Increasingly, NDI is working with citizens at the local level to monitor delivery of core government services such as education and healthcare. By focusing on the services that have the greatest impact on their lives and the most potential to promote direct interaction with public officials, citizens derive tangible results from their participation and build a framework for future action. NDI has found that improving government service delivery can be a rallying point for sustained citizen involvement in political processes.
Young people are a major force in the contemporary world and are often at the forefront of global, social, economic and political developments. NDI views young people as part of the solution to the difficulties developing democracies face. NDI's focus group research has shown that young, first-time voters are more open to voting for new parties and more willing to change political allegiances. Since young people, by nature, are more inclined to change than older generations, they tend to be more idealistic in their goals and less loyal to established traditions. NDI has found that when the aspirations of youth are constructively channeled into the political process—for example by monitoring elections, community organizing, or becoming active political party members—they can become agents of positive change and contribute to sustained peace.

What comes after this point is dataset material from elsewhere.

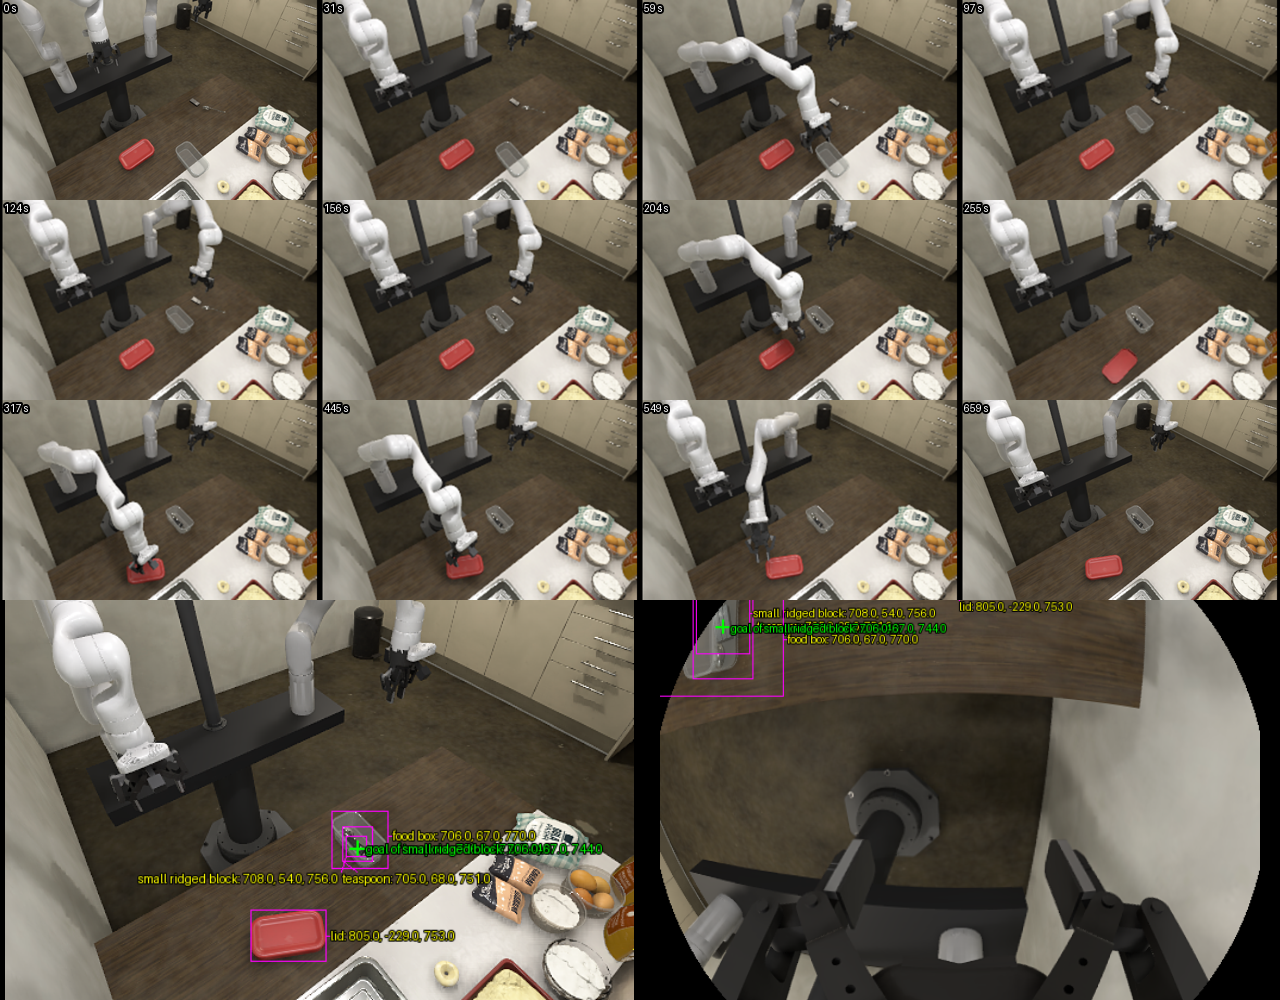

NDI does not view civil society organizations as an alternative to political parties. Political parties are a necessary element of a strong and vibrant democracy. Parties are unique organizations that fulfill a number of different, yet related, functions that are central to the democratic process. Parties vet political leaders and contest elections, form accountable and representative government, and consolidate public interests.
Since most citizens and civil society groups have more specific parochial interests, parties are necessary intermediary institutions capable of balancing and aggregating competing interests in a broader political arena. NDI works to inform citizens and civil society organizations about the importance of strong democratically organized parties, and likewise works to inform parties about the complementary roles of civil society organizations.
NDI's citizen participation programs usually involve assistance to local nongovernmental organizations (NGOs) or community-based organizations, including those that organize themselves around poor or marginalized communities, such as women, young people, ethnic minorities, or people with disabilities. NDI programs also help groups that organize themselves around issues, such as good governance, agriculture, health, education, or public safety. In every region where NDI operates, there are numerous examples of programs that help local organizations mobilize citizens, monitor political processes, increase public awareness and advocate for policy changes.
NDI strives to build "intimate" developmental partnerships with local organizations. During a 2005 evaluation of NDI's relationships with eight local partners in Romania [3], the groups characterized their relationship with NDI as a "friendship." To these groups, friendship meant that NDI responded to their needs and concerns, provided honest advice and thoughtful guidance on both their organizing and organizational development, and allowed them to make their own decisions. It also meant that NDI helped them understand when they made mistakes, and championed them to other organizations and institutions. These types of relationships reflect NDI's preferred partnership dynamic and help to ensure that NDI's assistance is desired, appreciated, and applied.
Developmental partnerships are built on the understanding that NDI is providing assistance so that the local partner is better able to carry out its mission. Success is measured by higher levels of performance, professionalism, and independence on the part of the local group, all of which are central to sustainability.
The Institute has found that when developmental partnerships are formalized, they are more effective. To achieve this, NDI often uses memoranda of understanding (MOUs). These are used to clarify and confirm the obligations and expectations between NDI and partner groups. An MOU can accomplish two important objectives: it reflects a partner group's political will to engage in specified types of organizational development and programmatic activity (e.g., developing a strategic plan, improving organizational management and recruiting more volunteers), and it articulates the level and type of support NDI will provide the groups for their organizational development and program effort.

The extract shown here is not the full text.